Заявления Елизаветы о готовности её «партии» к перевороту стали вызывать сомнения у дипломатов. Перед отъездом Нолькен пытался уточнить количество её сторонников в гвардии, но Елизавета лишь обещала действовать со своей «партией» мужественно. Уже после начала военных действий в августе она поставила в известность Шетарди, что раздала своим сторонникам две тысячи рублей; в начале сентября Шварц сообщил послу, что каждый солдат, отправленный на фронт в составе сводного гвардейского отряда, получил от принцессы пять рублей, в связи с чем занял у Шетарди две тысячи червонных.[1459]

С этого момента и до самого переворота Шетарди так и не смог сообщить в Париж ничего обнадёживающего о сторонниках Елизаветы. За день до переворота посол уже без всякого энтузиазма докладывал: «Если партия принцессы не порождение фантазии (а это я заботливо расследую, обратившись к ней с настойчивым расспросом), вы согласитесь, что весьма трудно будет, чтобы она могла приступить к действиям, соблюдая осторожность, пока она не в состоянии ожидать помощи…»[1460]

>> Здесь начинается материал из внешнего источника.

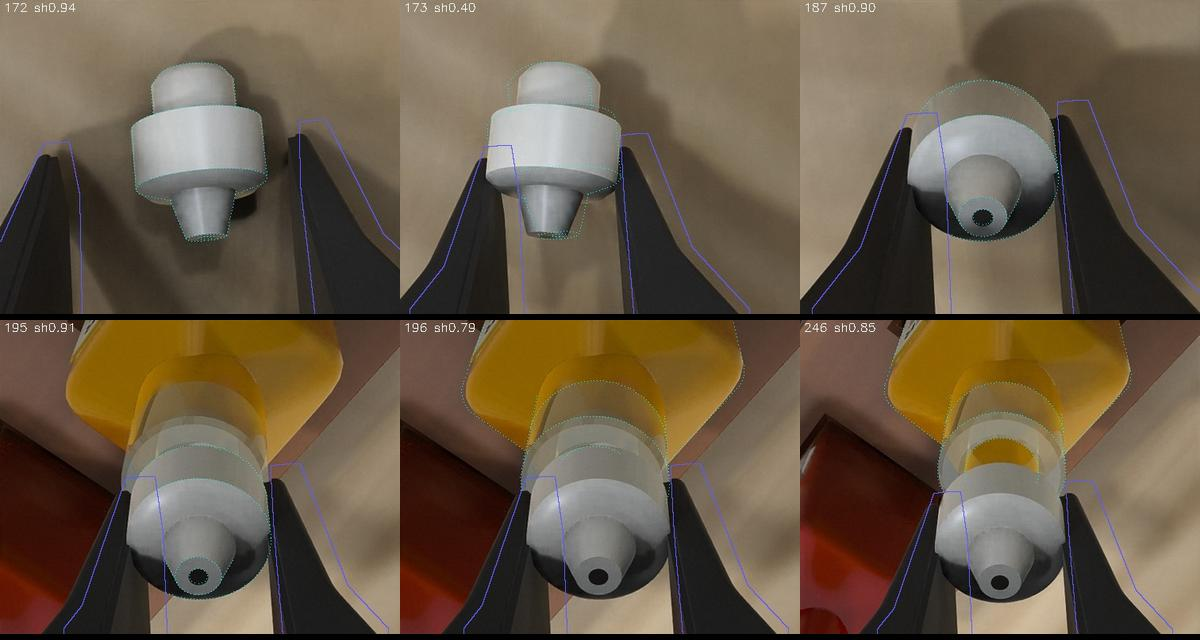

Можно предположить, что инициаторы заговора скрывали свои планы и состав участников от Шетарди. Но тогда трудно объяснить тот факт, о котором французский посол сообщал 15 (26) октября 1741 г.: к нему в полночь явился камергер Елизаветы с заявлением, что, по её сведениям, царь умер, и спросил, что делать.[1461] Шетарди спросонья вынужден был давать инструкции: Елизавете нужно срочно «сговориться с членами партии» и лично возглавить их. И это при наличии якобы широкого круга заговорщиков-офицеров во главе с опытными генералами и при поддержке первых лиц государства?

Беспомощность Елизаветы и отсутствие сведений о её сторонниках заставляют предположить, что заговора с участием высокопоставленных лиц не было. Все известия о нём содержатся лишь в донесениях Шетарди и Нолькена, которые получали информацию от самой Елизаветы, Лестока и Шварца и не имели возможности её проверить. Напомним, что предупреждение Финча о заговоре также основано на полученных англичанами в Швеции данных из донесений Нолькена, к которому они поступали из тех же источников.

Если усомниться в реальности такого заговора, становится понятным и отсутствие каких-либо сведений о нём в делах Кабинета и Тайной канцелярии. Тогда объяснимо и отсутствие репрессий и после сообщения Финча, и после письма Линара, в августе 1741 г. предупреждавшего правительницу о «мятежных замыслах» иностранного министра. Ночные разговоры цесаревны с французским послом беспокоили Остермана, но реальной опасности не представляли. Материалы следствия по делу министров Анны Леопольдовны не содержат указаний на то, что слежка за домом Елизаветы, продолжавшаяся до осени 1741 г., дала какие-то результаты.

Что касается поддержки планов Елизаветы вельможами и гвардейскими офицерами, то о ней неизвестно ничего конкретного. Но дворцовый переворот всё же произошёл — с успехом и без какого-либо сопротивления. Каковы же были его пружины, если версия о заговоре вельмож и офицеров выглядит не вполне убедительной?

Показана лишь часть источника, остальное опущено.